El silencio sobrevino de nuevo, sabía que existía algo más con respecto a esa última labor, algo que le intranquilizaba, pero el amparo nuevamente de la voz de October y ese ambiente tan sumiso se convirtieron en el bálsamo perfecto para dibujar una sonrisa entre labios y rebuscar su mirada.
—Yo… —¡Demonios!, pensó resoplando por lo bajo. El llamado a la puerta hizo que Ben apretase de sus labios y se reincorporara viéndole apartarse. Él no demoró demasiado en ponerse en pie, no pareciendo muy a gusto en esa soledad.
—Deja, —se le acerco extendiendo de sus brazos para ser quien sostuviera de la pizza tras acortar distancia— te ayudo con eso. No quiero que luego me reclames porque se te dañen las uñas. —Burlón optó por guiñarle un ojo antes de comenzar a regresar sobre sus pasos.
La muchacha ya estaba torciendo el gesto al oír aquello que no le había gustado. ¿Algo que no hubiese querido saber? Ella siempre quería saberlo todo, y a veces pecaba de entrometida debido a eso. El timbre de la puerta interrumpió la palabra de Benjamín y los pensamientos de October en un solo llamado.
—Muchísimas gracias —dijo, mientras le arrebataban la caja de pizza de las manos. Lo agradeció internamente porque estaba caliente, pero en el exterior sólo demostró un ceño fruncido—. Quédate con el vuelto, así está bien. Gracias. Gracias, gracias, gracias. Era como si nunca fuese a desaparecer esa tonta costumbre inglesa de agradecerlo todo tres y hasta cuatro veces.

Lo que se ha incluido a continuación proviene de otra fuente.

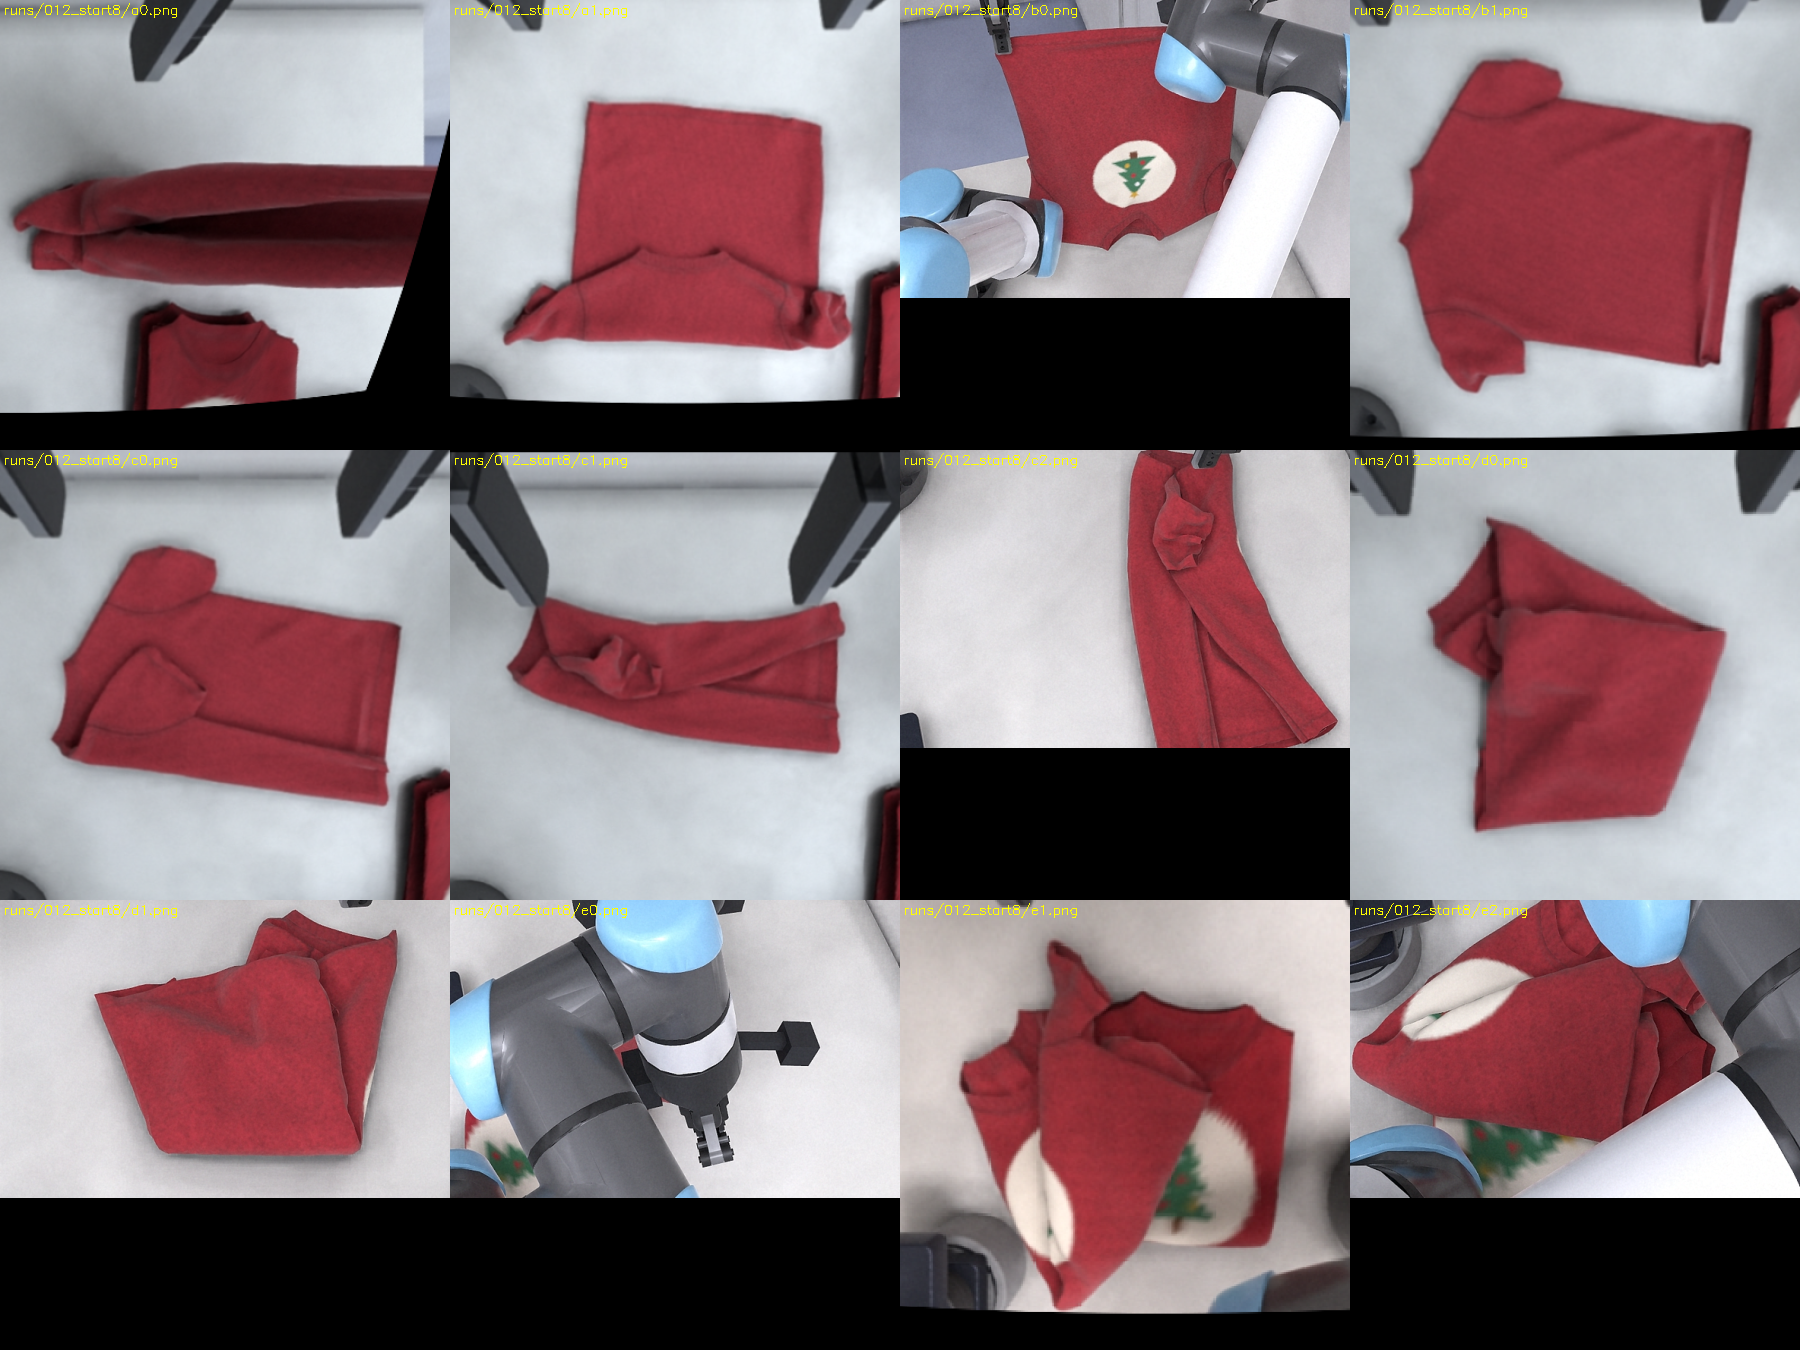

Justo antes de sentarse en el sofá, October pasó por su habitación. Nola estaba plácidamente dormida sobre la cama de dos plazas, protegida a ambos lados con una barrera de almohadas que se extendía hasta el piso. Tenía las mejillas enrojecidas y los brazos extendidos de par en par. –Oye –se apresuró a entornar la puerta y correr de nueva cuenta hacia la sala–, ¿ya te vas? Ben no había dicho nada aún y no había practicado movimiento alguno que sugiriese que iba a marcharse, pero October sabía que ya habían pasado las diez de la noche y que los horarios de su amigo eran bastante estrictos. Uno no faltaba a la Estación de Policía así como así. –Pensé que quizá podrías quedarte a cenar. La pizza la comemos rápido y, mira, está caliente. Yo creo que deberías aprovechar. Para continuar con la pequeña extorsión, se sentó en el sofá de un salto con la caja de pizza sobre las piernas. Sabía que al abrirla, el aroma a queso fundido tentaría a Ben a quedarse con ella, al menos, veinte minutos más. –Amo este lugar, tiene las mejores pizzas del planet... –se calló de repente.
Afuera, cuatro pisos más abajo en la acera, un auto se había estacionado. Apenas tenía las luces encendidas, las cuales fueron apagadas luego de aparcar, pero October aún así había notado la compañía. "Oh, no...", murmuró en el susurro más bajo, casi para sus adentros. Era el mapa lo que estaban buscando. Meses atrás, October había irrumpido en la casa de Peter Kingsley en busca de un documento que le brindaba una coordenada más de las que estaba buscando. Justo cuando ella se encontraba revolviendo el escritorio de la biblioteca, había sentido un ruido de pisadas en el jardín lindante pero, al no ver a nadie, la hipótesis de que la habían descubierto había desaparecido de su mente. Estaba equivocada. Aquella Ford Ranger que la había perseguido hacía unas semanas estaba aparcada justo frente a la puerta de su edificio. Jamás hubiera olvidado o confundido esa patente.